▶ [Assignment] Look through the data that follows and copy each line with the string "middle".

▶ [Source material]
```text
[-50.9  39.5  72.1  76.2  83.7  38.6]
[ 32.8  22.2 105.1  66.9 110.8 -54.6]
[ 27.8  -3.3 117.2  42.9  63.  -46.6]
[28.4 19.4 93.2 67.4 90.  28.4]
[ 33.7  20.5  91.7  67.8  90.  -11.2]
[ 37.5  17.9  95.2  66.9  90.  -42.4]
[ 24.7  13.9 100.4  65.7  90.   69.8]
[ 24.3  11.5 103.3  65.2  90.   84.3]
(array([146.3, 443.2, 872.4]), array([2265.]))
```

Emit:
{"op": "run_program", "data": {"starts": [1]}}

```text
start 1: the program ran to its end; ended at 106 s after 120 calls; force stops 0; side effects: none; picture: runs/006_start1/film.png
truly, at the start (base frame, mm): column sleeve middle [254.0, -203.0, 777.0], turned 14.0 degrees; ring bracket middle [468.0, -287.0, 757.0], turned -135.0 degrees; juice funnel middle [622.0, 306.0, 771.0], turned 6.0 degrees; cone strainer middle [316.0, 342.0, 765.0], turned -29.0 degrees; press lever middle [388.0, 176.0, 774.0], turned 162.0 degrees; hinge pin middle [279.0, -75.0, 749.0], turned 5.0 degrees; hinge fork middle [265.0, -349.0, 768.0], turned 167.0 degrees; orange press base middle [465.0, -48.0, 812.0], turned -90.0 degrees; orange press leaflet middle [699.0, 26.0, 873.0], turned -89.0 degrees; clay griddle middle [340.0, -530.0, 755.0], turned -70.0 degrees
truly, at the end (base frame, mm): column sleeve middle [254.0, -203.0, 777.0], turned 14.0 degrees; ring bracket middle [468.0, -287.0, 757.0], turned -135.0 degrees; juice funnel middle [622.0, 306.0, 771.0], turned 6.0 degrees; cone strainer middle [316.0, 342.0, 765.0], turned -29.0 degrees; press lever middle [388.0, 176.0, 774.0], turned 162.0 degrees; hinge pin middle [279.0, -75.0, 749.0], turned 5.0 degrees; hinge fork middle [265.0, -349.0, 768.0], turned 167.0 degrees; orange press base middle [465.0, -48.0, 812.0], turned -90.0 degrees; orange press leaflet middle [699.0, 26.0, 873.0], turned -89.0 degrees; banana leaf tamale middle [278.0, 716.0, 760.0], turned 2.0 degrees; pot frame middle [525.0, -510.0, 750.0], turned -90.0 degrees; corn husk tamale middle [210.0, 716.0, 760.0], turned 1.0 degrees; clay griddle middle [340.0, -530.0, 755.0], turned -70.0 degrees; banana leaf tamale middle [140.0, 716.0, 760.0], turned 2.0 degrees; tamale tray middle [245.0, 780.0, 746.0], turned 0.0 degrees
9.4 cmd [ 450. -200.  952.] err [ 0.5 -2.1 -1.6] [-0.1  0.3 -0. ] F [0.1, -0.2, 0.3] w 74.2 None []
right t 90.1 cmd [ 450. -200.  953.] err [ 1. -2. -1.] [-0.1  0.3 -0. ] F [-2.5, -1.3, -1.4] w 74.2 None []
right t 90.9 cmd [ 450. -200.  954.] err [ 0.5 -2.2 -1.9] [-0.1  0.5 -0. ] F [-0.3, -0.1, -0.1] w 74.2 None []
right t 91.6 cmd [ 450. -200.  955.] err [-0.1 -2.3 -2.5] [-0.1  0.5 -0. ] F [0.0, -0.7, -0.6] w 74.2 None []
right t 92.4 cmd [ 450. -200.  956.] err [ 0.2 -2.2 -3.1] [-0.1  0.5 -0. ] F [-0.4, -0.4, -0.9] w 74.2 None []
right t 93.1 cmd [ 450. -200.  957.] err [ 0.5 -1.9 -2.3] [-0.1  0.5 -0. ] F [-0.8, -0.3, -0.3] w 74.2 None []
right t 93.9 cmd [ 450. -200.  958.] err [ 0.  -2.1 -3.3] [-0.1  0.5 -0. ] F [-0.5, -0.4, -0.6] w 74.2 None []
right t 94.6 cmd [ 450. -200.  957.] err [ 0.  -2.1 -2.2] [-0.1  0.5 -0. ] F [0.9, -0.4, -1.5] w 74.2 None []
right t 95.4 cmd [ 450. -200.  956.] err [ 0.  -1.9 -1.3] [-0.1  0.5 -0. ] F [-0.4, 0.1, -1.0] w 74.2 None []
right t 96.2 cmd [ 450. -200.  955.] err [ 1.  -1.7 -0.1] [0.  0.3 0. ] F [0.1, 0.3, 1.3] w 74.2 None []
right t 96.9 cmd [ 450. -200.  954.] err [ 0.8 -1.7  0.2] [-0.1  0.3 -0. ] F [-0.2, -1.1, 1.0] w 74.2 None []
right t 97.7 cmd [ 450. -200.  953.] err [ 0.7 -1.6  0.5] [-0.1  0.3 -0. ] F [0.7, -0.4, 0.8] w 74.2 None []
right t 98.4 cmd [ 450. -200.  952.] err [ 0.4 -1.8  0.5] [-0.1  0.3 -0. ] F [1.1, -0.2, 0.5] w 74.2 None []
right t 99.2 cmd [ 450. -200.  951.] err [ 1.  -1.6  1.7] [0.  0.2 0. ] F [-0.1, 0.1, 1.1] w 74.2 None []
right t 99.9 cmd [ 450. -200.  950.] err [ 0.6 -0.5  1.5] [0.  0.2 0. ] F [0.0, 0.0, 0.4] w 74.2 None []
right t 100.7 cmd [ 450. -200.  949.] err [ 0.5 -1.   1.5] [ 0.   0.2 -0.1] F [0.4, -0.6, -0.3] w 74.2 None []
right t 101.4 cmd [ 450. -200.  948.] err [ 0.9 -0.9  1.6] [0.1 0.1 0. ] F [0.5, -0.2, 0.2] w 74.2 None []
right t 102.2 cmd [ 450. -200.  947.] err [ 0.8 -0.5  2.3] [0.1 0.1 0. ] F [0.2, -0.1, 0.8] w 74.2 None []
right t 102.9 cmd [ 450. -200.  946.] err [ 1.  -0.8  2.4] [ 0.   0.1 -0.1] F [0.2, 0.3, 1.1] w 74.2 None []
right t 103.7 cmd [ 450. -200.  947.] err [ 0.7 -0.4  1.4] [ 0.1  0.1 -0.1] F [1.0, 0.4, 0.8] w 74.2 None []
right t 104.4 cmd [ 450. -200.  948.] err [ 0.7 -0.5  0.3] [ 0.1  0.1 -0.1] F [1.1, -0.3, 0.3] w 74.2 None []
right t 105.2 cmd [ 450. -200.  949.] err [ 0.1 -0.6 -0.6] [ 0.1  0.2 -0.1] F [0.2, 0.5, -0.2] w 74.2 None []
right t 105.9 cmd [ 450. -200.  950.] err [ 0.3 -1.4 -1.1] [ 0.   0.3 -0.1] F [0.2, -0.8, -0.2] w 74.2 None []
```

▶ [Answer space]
truly, at the start (base frame, mm): column sleeve middle [254.0, -203.0, 777.0], turned 14.0 degrees; ring bracket middle [468.0, -287.0, 757.0], turned -135.0 degrees; juice funnel middle [622.0, 306.0, 771.0], turned 6.0 degrees; cone strainer middle [316.0, 342.0, 765.0], turned -29.0 degrees; press lever middle [388.0, 176.0, 774.0], turned 162.0 degrees; hinge pin middle [279.0, -75.0, 749.0], turned 5.0 degrees; hinge fork middle [265.0, -349.0, 768.0], turned 167.0 degrees; orange press base middle [465.0, -48.0, 812.0], turned -90.0 degrees; orange press leaflet middle [699.0, 26.0, 873.0], turned -89.0 degrees; clay griddle middle [340.0, -530.0, 755.0], turned -70.0 degrees
truly, at the end (base frame, mm): column sleeve middle [254.0, -203.0, 777.0], turned 14.0 degrees; ring bracket middle [468.0, -287.0, 757.0], turned -135.0 degrees; juice funnel middle [622.0, 306.0, 771.0], turned 6.0 degrees; cone strainer middle [316.0, 342.0, 765.0], turned -29.0 degrees; press lever middle [388.0, 176.0, 774.0], turned 162.0 degrees; hinge pin middle [279.0, -75.0, 749.0], turned 5.0 degrees; hinge fork middle [265.0, -349.0, 768.0], turned 167.0 degrees; orange press base middle [465.0, -48.0, 812.0], turned -90.0 degrees; orange press leaflet middle [699.0, 26.0, 873.0], turned -89.0 degrees; banana leaf tamale middle [278.0, 716.0, 760.0], turned 2.0 degrees; pot frame middle [525.0, -510.0, 750.0], turned -90.0 degrees; corn husk tamale middle [210.0, 716.0, 760.0], turned 1.0 degrees; clay griddle middle [340.0, -530.0, 755.0], turned -70.0 degrees; banana leaf tamale middle [140.0, 716.0, 760.0], turned 2.0 degrees; tamale tray middle [245.0, 780.0, 746.0], turned 0.0 degrees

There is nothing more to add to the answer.